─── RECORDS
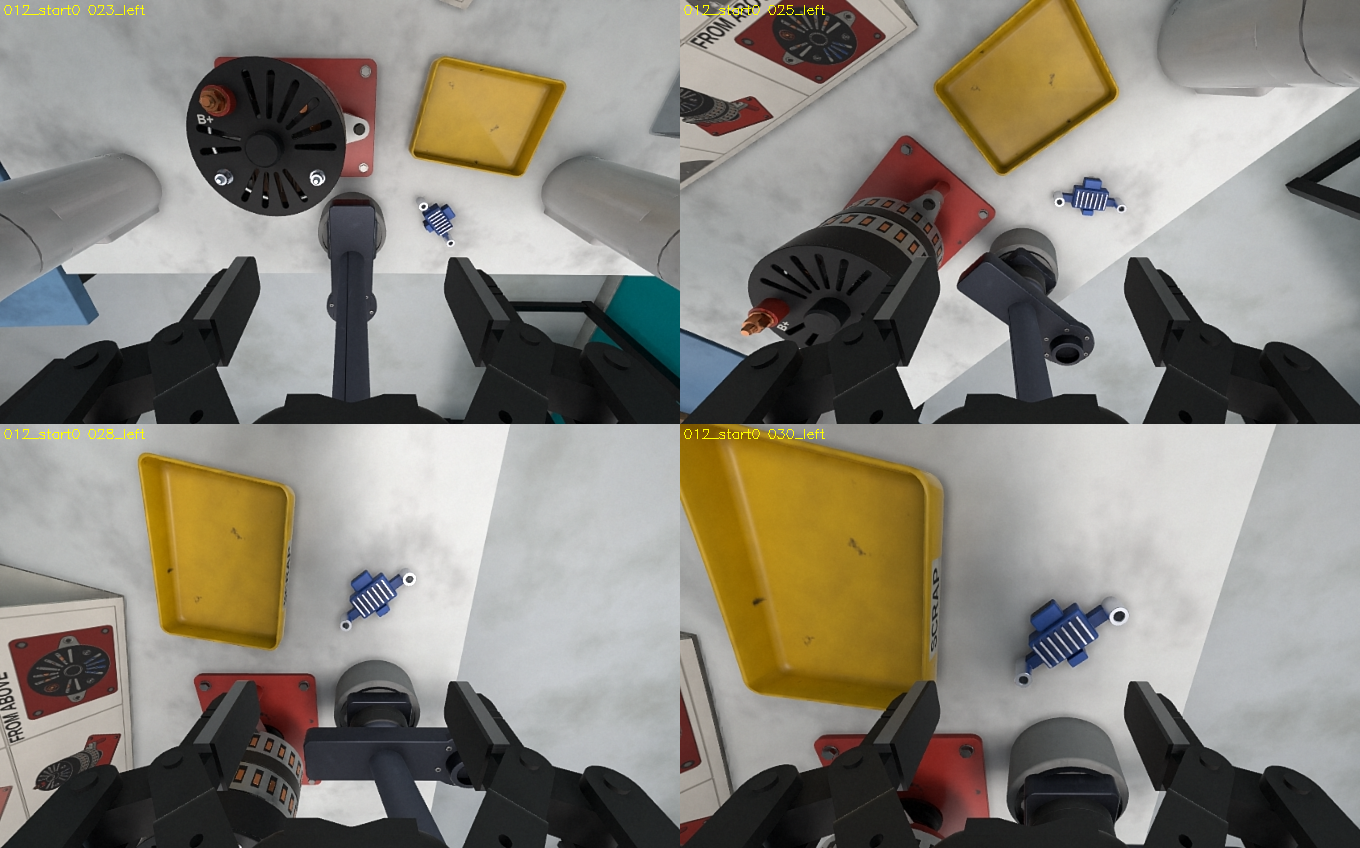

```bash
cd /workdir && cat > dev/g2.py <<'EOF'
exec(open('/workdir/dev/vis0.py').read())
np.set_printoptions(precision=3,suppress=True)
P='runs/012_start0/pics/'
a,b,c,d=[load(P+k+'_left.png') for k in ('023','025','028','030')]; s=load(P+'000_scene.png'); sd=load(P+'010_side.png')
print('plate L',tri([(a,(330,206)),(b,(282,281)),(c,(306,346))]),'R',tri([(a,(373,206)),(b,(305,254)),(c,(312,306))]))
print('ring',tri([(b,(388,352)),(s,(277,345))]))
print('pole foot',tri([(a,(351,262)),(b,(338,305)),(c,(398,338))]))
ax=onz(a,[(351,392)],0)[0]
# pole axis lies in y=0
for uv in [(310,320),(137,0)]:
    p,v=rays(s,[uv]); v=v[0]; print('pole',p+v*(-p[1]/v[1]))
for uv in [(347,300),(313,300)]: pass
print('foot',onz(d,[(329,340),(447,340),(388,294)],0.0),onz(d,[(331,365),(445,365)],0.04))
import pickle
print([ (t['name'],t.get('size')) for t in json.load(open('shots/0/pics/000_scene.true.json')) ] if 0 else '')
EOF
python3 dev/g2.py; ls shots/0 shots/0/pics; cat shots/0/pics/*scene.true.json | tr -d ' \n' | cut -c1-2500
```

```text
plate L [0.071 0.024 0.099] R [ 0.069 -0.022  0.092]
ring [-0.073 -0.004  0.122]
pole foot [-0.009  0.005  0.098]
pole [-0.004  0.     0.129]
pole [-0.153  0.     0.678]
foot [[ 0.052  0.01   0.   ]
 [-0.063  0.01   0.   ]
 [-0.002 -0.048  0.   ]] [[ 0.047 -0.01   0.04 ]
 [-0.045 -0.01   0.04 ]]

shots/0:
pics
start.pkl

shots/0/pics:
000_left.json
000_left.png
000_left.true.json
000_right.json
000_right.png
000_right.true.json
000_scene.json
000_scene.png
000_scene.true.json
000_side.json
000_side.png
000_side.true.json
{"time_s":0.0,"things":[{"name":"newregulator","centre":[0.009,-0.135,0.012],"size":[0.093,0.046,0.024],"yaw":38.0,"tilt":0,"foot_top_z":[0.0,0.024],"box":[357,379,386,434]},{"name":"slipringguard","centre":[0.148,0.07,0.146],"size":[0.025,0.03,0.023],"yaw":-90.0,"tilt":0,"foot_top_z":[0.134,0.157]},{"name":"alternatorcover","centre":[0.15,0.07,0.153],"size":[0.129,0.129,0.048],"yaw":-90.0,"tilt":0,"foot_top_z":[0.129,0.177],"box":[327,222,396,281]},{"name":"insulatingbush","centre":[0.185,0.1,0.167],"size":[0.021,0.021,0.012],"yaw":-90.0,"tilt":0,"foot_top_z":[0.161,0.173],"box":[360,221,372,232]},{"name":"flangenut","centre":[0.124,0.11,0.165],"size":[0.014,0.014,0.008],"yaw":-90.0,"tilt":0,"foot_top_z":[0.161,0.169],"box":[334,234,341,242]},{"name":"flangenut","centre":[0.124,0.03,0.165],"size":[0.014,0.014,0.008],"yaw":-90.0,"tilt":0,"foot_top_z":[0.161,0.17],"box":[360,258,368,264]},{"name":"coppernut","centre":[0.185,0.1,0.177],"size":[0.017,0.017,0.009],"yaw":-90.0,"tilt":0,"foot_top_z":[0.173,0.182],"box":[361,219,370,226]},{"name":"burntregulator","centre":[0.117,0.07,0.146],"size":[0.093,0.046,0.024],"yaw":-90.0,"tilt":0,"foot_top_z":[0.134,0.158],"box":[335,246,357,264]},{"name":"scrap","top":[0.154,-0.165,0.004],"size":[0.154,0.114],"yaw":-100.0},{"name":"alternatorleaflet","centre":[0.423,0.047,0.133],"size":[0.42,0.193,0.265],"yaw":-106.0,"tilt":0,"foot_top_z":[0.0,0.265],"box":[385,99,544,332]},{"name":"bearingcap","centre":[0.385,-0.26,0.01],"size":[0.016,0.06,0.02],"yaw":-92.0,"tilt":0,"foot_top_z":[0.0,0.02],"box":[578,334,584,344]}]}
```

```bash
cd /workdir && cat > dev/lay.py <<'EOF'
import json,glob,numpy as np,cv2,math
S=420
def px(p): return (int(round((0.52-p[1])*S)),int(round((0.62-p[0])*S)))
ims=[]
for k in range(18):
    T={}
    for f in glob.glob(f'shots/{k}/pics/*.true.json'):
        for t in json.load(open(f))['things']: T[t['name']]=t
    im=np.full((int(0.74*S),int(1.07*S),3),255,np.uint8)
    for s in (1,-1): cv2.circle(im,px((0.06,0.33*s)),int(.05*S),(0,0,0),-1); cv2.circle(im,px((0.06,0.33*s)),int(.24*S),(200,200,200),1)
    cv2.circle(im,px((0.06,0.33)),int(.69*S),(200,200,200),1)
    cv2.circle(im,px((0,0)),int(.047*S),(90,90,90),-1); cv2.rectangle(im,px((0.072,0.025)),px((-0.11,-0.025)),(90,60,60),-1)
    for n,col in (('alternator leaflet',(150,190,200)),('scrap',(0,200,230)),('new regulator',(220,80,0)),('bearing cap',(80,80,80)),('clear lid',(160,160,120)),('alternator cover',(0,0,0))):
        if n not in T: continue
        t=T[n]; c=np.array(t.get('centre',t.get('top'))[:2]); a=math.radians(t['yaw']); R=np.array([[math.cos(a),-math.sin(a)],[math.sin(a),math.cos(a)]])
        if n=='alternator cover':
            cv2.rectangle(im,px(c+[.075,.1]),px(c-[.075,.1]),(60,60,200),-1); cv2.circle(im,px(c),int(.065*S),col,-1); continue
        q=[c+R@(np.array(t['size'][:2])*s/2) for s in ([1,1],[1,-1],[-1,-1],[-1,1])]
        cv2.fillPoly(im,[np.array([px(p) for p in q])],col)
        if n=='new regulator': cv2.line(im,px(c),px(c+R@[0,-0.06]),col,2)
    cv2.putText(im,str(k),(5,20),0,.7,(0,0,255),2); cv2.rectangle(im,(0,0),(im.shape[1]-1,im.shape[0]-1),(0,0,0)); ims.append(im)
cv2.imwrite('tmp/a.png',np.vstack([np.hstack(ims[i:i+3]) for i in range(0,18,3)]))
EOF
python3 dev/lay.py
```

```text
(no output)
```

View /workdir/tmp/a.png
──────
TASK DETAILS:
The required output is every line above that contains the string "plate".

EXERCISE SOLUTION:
print('plate L',tri([(a,(330,206)),(b,(282,281)),(c,(306,346))]),'R',tri([(a,(373,206)),(b,(305,254)),(c,(312,306))]))
plate L [0.071 0.024 0.099] R [ 0.069 -0.022  0.092]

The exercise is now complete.